What software is required to imbue meaning to these words?

> What matters is that we get interoperable behaviour. Everything else is 
> secondary, IMHO. We should look at things from the point of view of the 
> client and the point of view of the server, not from the point of view of 
> the bytes on the wire. This has some implications for our requirements -- 
> for example, it means that the server and client don't have to agree about 
> what's going on, so long as the result is reliably interoperable.
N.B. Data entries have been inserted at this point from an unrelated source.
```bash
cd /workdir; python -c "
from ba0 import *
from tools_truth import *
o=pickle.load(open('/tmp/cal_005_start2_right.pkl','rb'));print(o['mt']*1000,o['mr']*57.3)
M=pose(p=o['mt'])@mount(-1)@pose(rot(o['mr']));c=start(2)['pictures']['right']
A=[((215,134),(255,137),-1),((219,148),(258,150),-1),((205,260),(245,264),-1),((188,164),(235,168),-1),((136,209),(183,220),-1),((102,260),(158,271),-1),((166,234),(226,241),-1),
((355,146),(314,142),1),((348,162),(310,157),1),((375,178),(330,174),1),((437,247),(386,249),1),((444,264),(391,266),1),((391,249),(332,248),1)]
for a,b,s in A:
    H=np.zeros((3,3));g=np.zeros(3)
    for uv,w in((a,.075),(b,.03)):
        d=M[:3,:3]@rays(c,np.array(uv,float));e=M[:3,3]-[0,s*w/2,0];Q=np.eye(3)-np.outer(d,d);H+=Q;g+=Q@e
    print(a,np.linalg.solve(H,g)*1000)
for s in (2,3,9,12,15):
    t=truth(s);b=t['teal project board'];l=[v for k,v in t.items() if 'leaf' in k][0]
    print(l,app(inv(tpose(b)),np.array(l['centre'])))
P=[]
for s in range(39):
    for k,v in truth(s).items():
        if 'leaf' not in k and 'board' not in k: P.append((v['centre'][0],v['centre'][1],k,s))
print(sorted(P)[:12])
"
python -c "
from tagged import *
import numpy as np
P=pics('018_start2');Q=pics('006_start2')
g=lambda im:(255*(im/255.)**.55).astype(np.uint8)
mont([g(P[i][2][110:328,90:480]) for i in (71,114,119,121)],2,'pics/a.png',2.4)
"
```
A client 
> might think it's talking one protocol, while a server might think it's 
> talking another protocol -- so long as the rules for generation on the 
> client result in the right result when the server applies the rules for 
> consumption, we've achieved the goal of interoperability.

The arguments I have made have been entirely from the point of view
of the server and the client.

The server is going to have to send responses and is currently faced
with a difficult (or impossible) choice between sending a HTTP compliant
or a websocket compliant response.

A client is going to see non 101 HTTP responses - no matter if we rule
that is non websocket compliant.

In reality, clients and servers are going to have to talk compliant
HTTP to each other to deal with these cases - regardless of whatever
the protocol spec says.    Servers will send 4xx and 5xx responses
and clients will correctly interpret them.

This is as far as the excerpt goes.